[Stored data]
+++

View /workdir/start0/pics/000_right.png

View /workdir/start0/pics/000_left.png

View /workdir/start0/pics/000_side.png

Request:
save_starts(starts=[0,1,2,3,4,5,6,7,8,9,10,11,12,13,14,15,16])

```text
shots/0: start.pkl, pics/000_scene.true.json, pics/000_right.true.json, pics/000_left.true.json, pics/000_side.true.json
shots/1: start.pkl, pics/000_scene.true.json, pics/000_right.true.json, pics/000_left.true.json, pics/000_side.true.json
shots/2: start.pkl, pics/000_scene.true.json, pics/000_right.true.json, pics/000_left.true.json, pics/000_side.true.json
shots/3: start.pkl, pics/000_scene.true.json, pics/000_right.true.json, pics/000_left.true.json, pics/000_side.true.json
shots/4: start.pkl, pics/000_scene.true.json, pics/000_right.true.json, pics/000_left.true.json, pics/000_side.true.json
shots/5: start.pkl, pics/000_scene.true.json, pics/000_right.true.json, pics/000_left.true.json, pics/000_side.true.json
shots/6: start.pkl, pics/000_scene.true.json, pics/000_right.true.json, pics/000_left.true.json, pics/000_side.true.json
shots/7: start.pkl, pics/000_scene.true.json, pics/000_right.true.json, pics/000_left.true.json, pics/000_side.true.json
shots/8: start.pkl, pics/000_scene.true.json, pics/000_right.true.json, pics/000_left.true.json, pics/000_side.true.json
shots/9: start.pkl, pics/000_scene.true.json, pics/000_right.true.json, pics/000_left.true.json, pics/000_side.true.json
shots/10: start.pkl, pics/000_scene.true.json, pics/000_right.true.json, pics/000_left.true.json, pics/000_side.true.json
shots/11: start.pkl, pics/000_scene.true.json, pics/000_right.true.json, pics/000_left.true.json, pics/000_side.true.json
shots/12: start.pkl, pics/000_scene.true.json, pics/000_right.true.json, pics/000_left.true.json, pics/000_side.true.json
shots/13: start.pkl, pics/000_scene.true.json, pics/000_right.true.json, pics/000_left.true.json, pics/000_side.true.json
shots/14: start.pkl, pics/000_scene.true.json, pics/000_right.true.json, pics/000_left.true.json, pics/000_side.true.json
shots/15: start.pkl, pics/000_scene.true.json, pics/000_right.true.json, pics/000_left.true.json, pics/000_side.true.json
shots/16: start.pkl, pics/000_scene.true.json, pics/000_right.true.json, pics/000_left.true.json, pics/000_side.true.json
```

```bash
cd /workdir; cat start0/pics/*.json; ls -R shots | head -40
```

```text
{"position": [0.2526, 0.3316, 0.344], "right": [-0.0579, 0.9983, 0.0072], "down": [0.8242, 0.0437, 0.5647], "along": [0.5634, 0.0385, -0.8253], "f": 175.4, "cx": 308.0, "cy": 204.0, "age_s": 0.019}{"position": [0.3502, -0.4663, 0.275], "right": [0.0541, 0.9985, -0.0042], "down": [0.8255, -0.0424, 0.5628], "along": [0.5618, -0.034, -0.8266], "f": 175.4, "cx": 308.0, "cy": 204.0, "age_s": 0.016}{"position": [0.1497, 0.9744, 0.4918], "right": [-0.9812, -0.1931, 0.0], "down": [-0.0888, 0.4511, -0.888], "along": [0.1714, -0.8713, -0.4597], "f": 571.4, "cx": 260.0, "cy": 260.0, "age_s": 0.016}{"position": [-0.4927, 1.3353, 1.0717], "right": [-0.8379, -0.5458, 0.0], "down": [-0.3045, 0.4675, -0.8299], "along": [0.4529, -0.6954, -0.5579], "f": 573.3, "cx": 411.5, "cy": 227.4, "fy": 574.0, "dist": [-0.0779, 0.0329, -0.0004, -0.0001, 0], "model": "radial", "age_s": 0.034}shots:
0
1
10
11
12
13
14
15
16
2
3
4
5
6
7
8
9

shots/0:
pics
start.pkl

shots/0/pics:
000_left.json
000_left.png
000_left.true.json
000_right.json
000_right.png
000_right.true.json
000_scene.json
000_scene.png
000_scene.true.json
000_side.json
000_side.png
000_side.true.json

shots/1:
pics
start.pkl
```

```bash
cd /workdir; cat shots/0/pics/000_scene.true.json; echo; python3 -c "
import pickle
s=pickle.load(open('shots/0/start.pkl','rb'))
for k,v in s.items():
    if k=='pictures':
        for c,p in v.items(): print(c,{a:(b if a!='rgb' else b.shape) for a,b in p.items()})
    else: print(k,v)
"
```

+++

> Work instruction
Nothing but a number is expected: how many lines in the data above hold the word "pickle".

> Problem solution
2